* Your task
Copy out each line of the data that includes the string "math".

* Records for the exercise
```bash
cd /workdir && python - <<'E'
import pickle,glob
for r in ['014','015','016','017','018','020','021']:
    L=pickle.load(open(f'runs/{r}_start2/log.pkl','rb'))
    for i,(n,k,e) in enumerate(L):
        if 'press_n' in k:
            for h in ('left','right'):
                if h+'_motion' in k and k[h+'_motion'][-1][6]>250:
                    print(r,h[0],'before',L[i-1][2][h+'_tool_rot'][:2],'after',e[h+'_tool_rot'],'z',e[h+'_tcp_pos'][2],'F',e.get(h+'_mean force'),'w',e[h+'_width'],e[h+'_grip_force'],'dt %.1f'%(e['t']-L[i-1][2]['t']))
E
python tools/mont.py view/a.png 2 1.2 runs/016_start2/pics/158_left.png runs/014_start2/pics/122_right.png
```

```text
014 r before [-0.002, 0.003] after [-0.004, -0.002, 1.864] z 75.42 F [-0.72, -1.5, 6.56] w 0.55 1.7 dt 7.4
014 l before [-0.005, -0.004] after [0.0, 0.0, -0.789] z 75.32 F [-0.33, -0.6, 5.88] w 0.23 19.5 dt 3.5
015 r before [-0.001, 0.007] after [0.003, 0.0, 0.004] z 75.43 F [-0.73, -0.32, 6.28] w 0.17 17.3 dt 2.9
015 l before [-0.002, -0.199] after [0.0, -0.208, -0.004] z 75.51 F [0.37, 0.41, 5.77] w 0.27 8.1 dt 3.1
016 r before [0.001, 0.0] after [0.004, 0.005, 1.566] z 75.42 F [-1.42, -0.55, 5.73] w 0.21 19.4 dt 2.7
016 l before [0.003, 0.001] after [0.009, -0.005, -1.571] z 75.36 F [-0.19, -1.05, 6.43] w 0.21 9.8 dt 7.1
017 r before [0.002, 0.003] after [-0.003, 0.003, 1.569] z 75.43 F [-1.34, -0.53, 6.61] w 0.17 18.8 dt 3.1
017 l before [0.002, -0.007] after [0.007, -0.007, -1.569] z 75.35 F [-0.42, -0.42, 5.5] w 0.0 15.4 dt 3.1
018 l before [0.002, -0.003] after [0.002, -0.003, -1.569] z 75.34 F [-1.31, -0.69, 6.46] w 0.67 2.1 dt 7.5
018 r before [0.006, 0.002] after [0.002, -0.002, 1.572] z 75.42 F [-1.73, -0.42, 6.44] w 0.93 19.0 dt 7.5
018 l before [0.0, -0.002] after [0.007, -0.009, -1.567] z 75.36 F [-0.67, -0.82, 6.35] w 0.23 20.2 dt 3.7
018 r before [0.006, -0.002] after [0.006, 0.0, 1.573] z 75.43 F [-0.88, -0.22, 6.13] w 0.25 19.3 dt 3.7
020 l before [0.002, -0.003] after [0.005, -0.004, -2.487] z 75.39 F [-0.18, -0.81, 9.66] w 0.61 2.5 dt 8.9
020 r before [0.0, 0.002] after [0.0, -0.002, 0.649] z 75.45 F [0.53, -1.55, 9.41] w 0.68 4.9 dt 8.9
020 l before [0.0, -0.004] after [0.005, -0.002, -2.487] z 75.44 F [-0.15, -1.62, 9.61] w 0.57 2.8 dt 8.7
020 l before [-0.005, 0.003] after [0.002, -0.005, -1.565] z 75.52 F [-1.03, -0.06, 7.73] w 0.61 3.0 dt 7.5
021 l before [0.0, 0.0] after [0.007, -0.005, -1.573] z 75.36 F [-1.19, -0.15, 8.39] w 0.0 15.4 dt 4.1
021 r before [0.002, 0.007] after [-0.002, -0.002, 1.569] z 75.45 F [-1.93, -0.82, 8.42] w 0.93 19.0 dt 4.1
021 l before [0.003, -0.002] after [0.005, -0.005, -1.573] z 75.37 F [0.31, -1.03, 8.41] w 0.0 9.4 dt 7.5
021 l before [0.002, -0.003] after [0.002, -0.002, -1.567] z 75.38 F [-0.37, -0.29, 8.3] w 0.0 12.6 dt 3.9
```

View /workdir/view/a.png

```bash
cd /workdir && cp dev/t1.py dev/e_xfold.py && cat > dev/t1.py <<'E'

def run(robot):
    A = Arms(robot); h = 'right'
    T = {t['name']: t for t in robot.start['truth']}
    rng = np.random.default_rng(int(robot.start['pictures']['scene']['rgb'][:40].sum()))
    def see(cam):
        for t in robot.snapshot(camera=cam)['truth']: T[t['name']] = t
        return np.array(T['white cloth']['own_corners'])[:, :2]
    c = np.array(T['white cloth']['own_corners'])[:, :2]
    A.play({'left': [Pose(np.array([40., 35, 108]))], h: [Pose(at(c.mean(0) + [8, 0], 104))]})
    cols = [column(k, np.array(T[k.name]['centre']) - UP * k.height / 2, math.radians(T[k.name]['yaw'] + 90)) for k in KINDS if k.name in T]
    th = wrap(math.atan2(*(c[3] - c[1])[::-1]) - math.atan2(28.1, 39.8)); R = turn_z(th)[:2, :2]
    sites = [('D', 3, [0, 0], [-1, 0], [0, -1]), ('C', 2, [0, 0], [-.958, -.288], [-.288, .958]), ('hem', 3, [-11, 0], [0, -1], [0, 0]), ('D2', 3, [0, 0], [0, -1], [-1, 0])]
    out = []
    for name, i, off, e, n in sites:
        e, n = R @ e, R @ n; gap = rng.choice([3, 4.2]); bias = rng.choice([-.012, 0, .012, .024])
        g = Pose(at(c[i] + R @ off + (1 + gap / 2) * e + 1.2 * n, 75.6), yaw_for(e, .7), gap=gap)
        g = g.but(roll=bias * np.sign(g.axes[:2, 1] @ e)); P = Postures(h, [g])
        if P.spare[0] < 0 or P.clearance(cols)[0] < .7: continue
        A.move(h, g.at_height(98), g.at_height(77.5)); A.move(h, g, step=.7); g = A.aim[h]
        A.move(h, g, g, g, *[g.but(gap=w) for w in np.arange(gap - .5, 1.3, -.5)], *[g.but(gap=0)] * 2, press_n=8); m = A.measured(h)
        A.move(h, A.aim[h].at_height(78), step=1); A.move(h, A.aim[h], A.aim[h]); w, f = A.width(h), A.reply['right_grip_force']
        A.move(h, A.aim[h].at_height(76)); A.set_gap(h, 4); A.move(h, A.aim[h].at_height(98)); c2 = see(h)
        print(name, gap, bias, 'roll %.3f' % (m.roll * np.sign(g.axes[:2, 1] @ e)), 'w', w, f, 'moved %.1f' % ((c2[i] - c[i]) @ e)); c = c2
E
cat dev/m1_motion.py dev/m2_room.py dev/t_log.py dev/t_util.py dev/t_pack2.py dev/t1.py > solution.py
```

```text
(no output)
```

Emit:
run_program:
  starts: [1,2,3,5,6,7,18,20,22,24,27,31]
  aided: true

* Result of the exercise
    cols = [column(k, np.array(T[k.name]['centre']) - UP * k.height / 2, math.radians(T[k.name]['yaw'] + 90)) for k in KINDS if k.name in T]
    th = wrap(math.atan2(*(c[3] - c[1])[::-1]) - math.atan2(28.1, 39.8)); R = turn_z(th)[:2, :2]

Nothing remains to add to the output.